Wednesday, 1 July 2020

Dancing Lessons From Lucy Maud (a note on risk assessment)


For "travel suggestions" read book recommendations, 
and for "dancing lessons" read book recommendations, again,
and for "Bokonon" read Kurt Vonnegut.

 Apologies for the tomorrowness of this post, but I think my body clock's running to a thirty-six hour day now, so look I'm just going to go with it. I walked up Parliament Hill yesterday at 4am, or the hill next to Parliament Hill, and I listened to Ken Campbell's Letter To Bob Anton Wilson. Pretty much all of Campbell's shows have now been released as podcasts now and subjects overlap, but I'd never heard him talk before about Anne Of Green Gables. There's a video of the "Letter" too, and here's a bit of it (or a lot, depending on how long you keep watching):


 A series of "redemptive vignettes" is how Campbell describes Lucy Maud Montgomery's series, capable of reducing the hardest of men to tears and forcing the maestro to finally confront his own "a**holery". Obviously I love a good children's book, the clarity and care and genrelessness, and so by the time I'd got home I considered this a recommendation, and I went to bed. But my body was having nothing of it, so I decided to sit myself down in front of the telly and finally watched Russian Doll on Netflix. I binged all eight episodes. I loved it. But...

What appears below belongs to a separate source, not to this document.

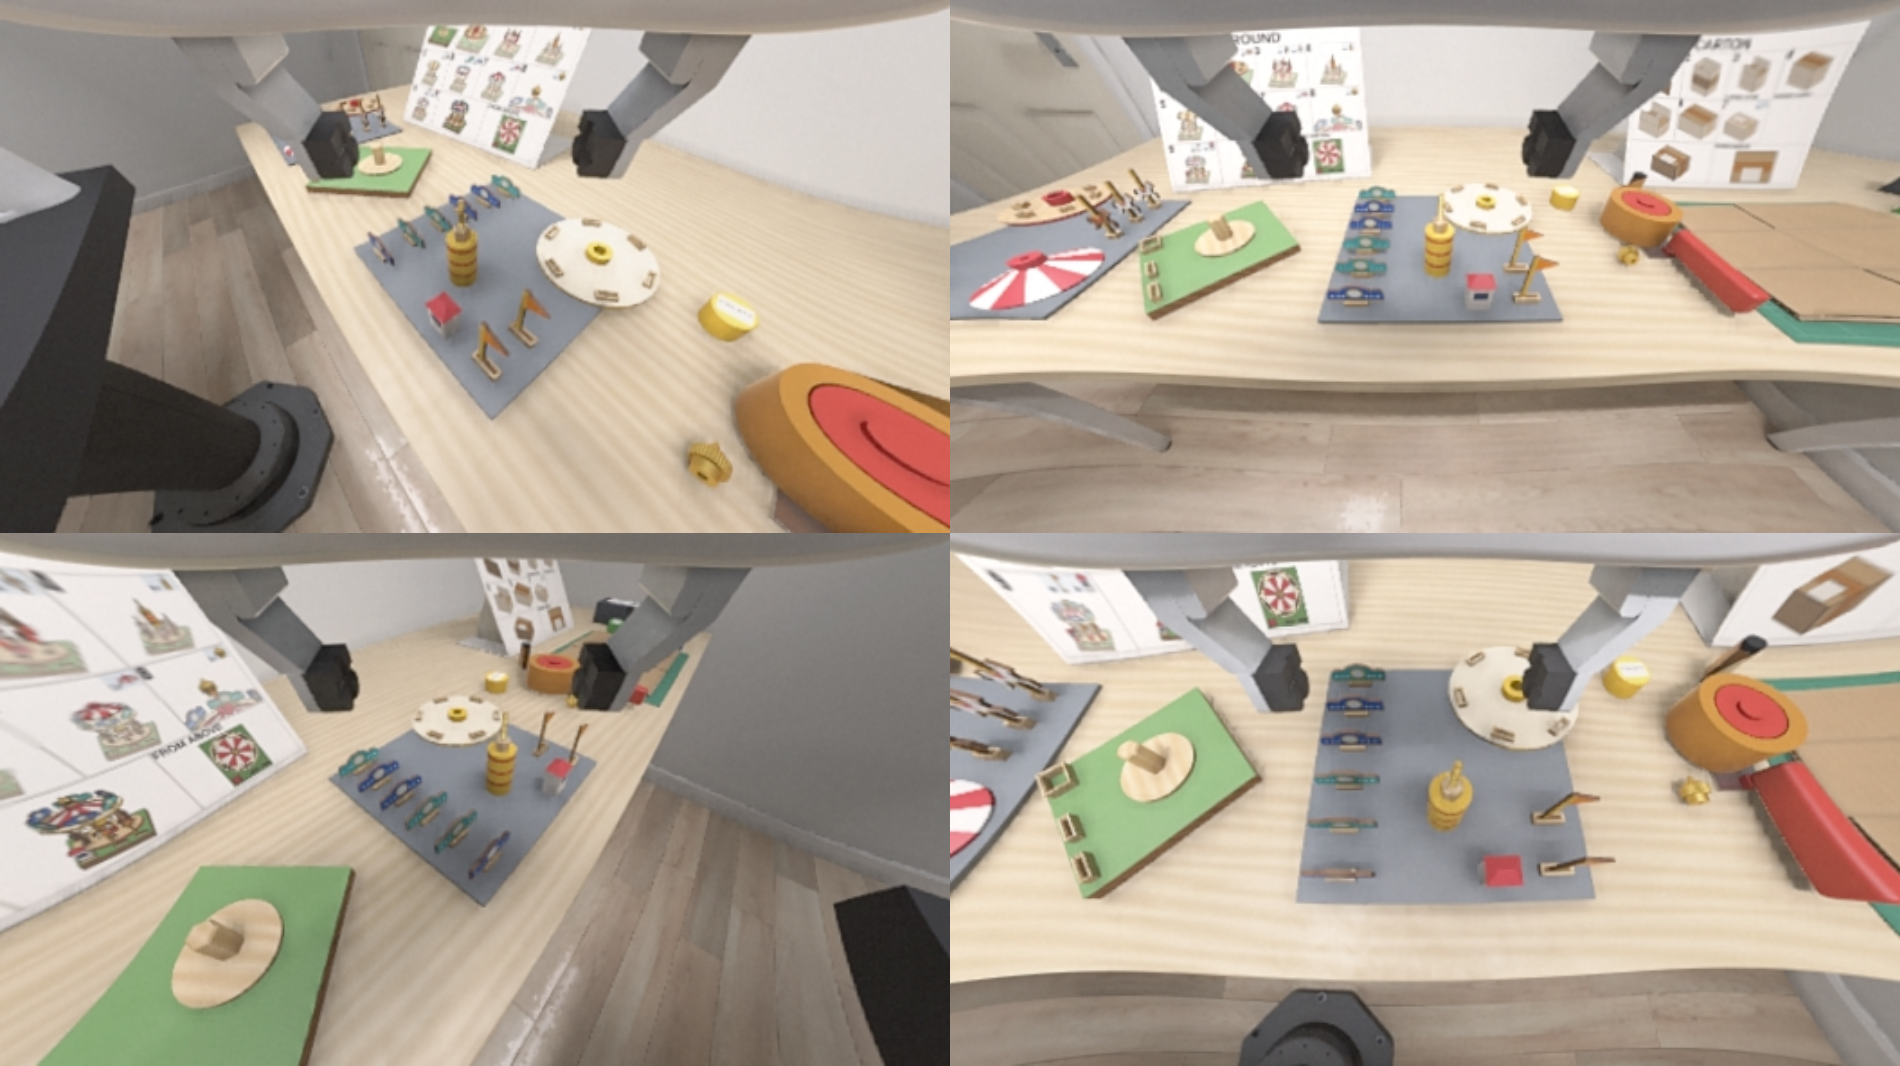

 Natasha Lyonne's character Nadia, self-consciously but effortlessly hard-bitten and initially impermeable, turns out to have been anchored to humanity by the children's book "Emily of New Moon". For the second time that morning therefore, a narrative of fractured universes was recommending to me the works of Lucy Maud Montgomery. This actually didn't seem so weird given that in both Campbell's and Lyonne's world "clues fucking abound" to quote Nadia, and yet that thematic aptitude was itself a further coincidence, and probably should have made it feel weirder.

Footage of Ken and Daisy Campbell "astounding their selves into being" at Damanhur
(unavailable on the podcast).

 What I found more interesting, on a zeitgeisty level, was how Russian Doll toyed with an idea I'd seen come up a lot recently - in the Live, Die, Repeat machine from the Vat of Acid episode of Rick and Morty - or in the extraordinary, even more recent, choose-your-own adventure finale of Kimmy Schmidt (again on Netflix). You could call it "risk assessment", although the latter show offers more an opportunity for catharsis, impossible with any previous telly technology.* It seems decisions themselves might be the new monster, the new Atom Bomb. And television's extraordinary at the moment. And it seems a good time to stay in.


* UPDATE: Watching this Nathen Zed video on The Last Of Us 2 I realise I'd probably be less surprised by all these developments if I gamed more.